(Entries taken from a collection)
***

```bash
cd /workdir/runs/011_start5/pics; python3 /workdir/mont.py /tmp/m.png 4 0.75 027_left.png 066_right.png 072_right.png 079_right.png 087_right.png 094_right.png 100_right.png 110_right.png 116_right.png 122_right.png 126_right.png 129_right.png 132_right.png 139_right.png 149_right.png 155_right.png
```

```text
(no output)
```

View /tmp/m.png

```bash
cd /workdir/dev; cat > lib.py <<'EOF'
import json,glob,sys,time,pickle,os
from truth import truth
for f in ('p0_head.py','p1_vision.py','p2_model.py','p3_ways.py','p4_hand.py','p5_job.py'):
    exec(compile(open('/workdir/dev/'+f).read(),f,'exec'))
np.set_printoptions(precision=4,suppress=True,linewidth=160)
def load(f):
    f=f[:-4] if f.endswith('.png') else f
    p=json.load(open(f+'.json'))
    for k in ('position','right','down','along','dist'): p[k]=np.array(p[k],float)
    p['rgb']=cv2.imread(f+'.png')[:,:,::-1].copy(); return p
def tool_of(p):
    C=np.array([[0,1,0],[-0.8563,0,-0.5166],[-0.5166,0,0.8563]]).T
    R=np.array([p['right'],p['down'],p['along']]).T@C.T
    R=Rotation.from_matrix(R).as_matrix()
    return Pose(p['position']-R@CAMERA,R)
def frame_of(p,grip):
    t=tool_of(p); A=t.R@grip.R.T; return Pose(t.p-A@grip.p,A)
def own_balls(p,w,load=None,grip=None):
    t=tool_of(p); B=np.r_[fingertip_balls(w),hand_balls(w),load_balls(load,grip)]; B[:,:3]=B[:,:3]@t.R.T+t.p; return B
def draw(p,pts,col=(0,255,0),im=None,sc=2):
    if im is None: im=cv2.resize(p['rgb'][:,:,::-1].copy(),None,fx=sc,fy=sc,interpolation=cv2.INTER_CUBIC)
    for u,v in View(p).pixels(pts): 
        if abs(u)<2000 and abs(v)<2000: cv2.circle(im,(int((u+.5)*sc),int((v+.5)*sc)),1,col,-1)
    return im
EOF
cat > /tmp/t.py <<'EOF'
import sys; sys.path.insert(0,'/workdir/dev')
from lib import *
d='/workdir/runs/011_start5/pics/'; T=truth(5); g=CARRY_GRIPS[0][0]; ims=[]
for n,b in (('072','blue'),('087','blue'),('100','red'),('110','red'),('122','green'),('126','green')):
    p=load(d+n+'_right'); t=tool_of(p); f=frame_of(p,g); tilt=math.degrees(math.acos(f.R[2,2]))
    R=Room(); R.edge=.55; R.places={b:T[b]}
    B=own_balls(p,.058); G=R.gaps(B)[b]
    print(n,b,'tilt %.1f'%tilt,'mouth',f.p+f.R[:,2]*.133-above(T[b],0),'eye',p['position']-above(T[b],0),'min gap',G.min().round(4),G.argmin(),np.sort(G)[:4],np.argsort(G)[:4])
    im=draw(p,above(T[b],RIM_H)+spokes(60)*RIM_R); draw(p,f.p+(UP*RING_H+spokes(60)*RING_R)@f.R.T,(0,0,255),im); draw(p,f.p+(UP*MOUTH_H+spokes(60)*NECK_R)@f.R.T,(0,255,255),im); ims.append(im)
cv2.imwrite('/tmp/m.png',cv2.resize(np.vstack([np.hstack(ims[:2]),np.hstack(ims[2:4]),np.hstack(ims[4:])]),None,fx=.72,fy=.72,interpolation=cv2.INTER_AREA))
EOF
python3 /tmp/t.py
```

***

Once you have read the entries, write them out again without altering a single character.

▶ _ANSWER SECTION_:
```bash
cd /workdir/runs/011_start5/pics; python3 /workdir/mont.py /tmp/m.png 4 0.75 027_left.png 066_right.png 072_right.png 079_right.png 087_right.png 094_right.png 100_right.png 110_right.png 116_right.png 122_right.png 126_right.png 129_right.png 132_right.png 139_right.png 149_right.png 155_right.png
```

```text
(no output)
```

View /tmp/m.png

```bash
cd /workdir/dev; cat > lib.py <<'EOF'
import json,glob,sys,time,pickle,os
from truth import truth
for f in ('p0_head.py','p1_vision.py','p2_model.py','p3_ways.py','p4_hand.py','p5_job.py'):
    exec(compile(open('/workdir/dev/'+f).read(),f,'exec'))
np.set_printoptions(precision=4,suppress=True,linewidth=160)
def load(f):
    f=f[:-4] if f.endswith('.png') else f
    p=json.load(open(f+'.json'))
    for k in ('position','right','down','along','dist'): p[k]=np.array(p[k],float)
    p['rgb']=cv2.imread(f+'.png')[:,:,::-1].copy(); return p
def tool_of(p):
    C=np.array([[0,1,0],[-0.8563,0,-0.5166],[-0.5166,0,0.8563]]).T
    R=np.array([p['right'],p['down'],p['along']]).T@C.T
    R=Rotation.from_matrix(R).as_matrix()
    return Pose(p['position']-R@CAMERA,R)
def frame_of(p,grip):
    t=tool_of(p); A=t.R@grip.R.T; return Pose(t.p-A@grip.p,A)
def own_balls(p,w,load=None,grip=None):
    t=tool_of(p); B=np.r_[fingertip_balls(w),hand_balls(w),load_balls(load,grip)]; B[:,:3]=B[:,:3]@t.R.T+t.p; return B
def draw(p,pts,col=(0,255,0),im=None,sc=2):
    if im is None: im=cv2.resize(p['rgb'][:,:,::-1].copy(),None,fx=sc,fy=sc,interpolation=cv2.INTER_CUBIC)
    for u,v in View(p).pixels(pts): 
        if abs(u)<2000 and abs(v)<2000: cv2.circle(im,(int((u+.5)*sc),int((v+.5)*sc)),1,col,-1)
    return im
EOF
cat > /tmp/t.py <<'EOF'
import sys; sys.path.insert(0,'/workdir/dev')
from lib import *
d='/workdir/runs/011_start5/pics/'; T=truth(5); g=CARRY_GRIPS[0][0]; ims=[]
for n,b in (('072','blue'),('087','blue'),('100','red'),('110','red'),('122','green'),('126','green')):
    p=load(d+n+'_right'); t=tool_of(p); f=frame_of(p,g); tilt=math.degrees(math.acos(f.R[2,2]))
    R=Room(); R.edge=.55; R.places={b:T[b]}
    B=own_balls(p,.058); G=R.gaps(B)[b]
    print(n,b,'tilt %.1f'%tilt,'mouth',f.p+f.R[:,2]*.133-above(T[b],0),'eye',p['position']-above(T[b],0),'min gap',G.min().round(4),G.argmin(),np.sort(G)[:4],np.argsort(G)[:4])
    im=draw(p,above(T[b],RIM_H)+spokes(60)*RIM_R); draw(p,f.p+(UP*RING_H+spokes(60)*RING_R)@f.R.T,(0,0,255),im); draw(p,f.p+(UP*MOUTH_H+spokes(60)*NECK_R)@f.R.T,(0,255,255),im); ims.append(im)
cv2.imwrite('/tmp/m.png',cv2.resize(np.vstack([np.hstack(ims[:2]),np.hstack(ims[2:4]),np.hstack(ims[4:])]),None,fx=.72,fy=.72,interpolation=cv2.INTER_AREA))
EOF
python3 /tmp/t.py
```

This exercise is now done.